Он усадил её на стул, выслушал, подробно расспросил обо всём. В конце разговора, провожая до дверей, сказал:
– Дорогая, начните новую жизнь… Он знал, что означает «статья 58-6 УК РСФСР».
Их много на Левашовской пустоши – эстонцев, немцев, латышей… Когда в 1938-м их телами заполняли рвы, жёны и матери всё еще продолжали стоять в чёрной очереди перед проходной в «Кресты». Моя тётушка продолжала носить передачи. Она не знала, она надеялась. Потом «начала новую жизнь». Но пришла война. Во время обстрела погибли её мать и грудной сын. Как раз около колонны Исаакиевского собора, на которой остаётся до сих пор рваная рана от того самого снаряда.
Тётушки давно уже нет. Но я всё время вспоминаю её слова: «…мальчик, зачем это тебе всё нужно?». И, кажется, я знаю ответ…

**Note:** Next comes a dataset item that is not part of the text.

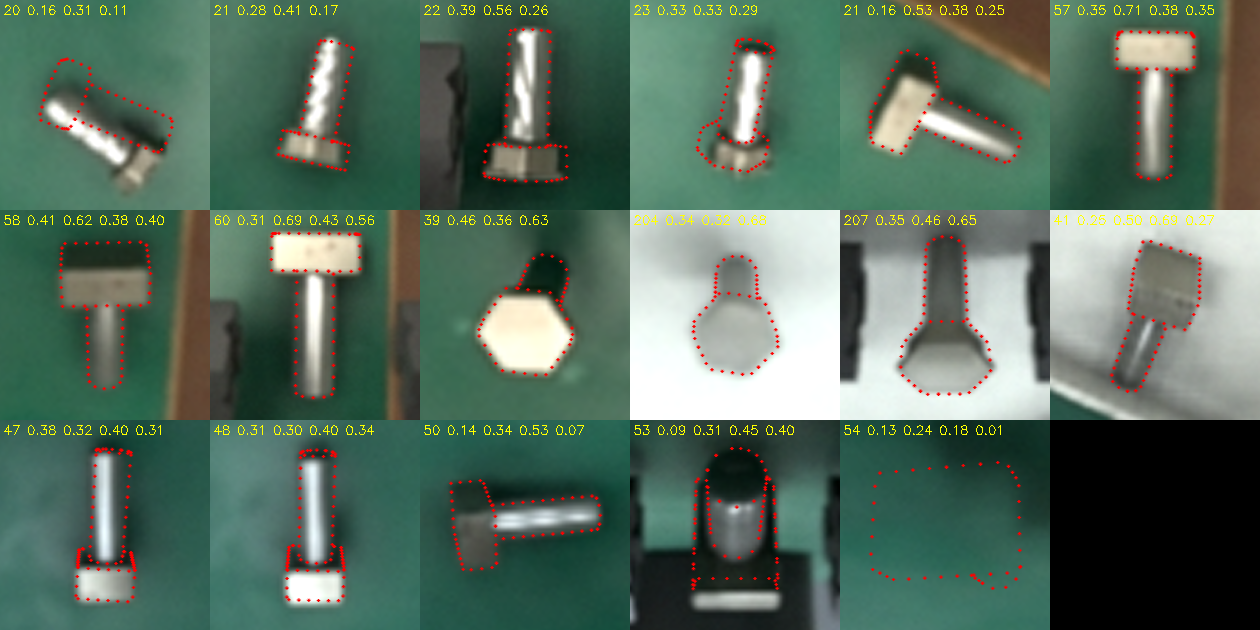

Станислав Николаевич Рошет,
С.-Петербург
Артур Августович Сааль расстрелян по так называемому Списку эстонских шпионов № 21. В предписании на расстрел значится 87-м из 99 приговорённых к высшей мере наказания. 87 из них расстреляны 28 октября 1938 г. и помянуты в данном томе. 12 человек не были расстреляны и будут помянуты в 12-м томе «Ленинградского мартиролога». – Ред.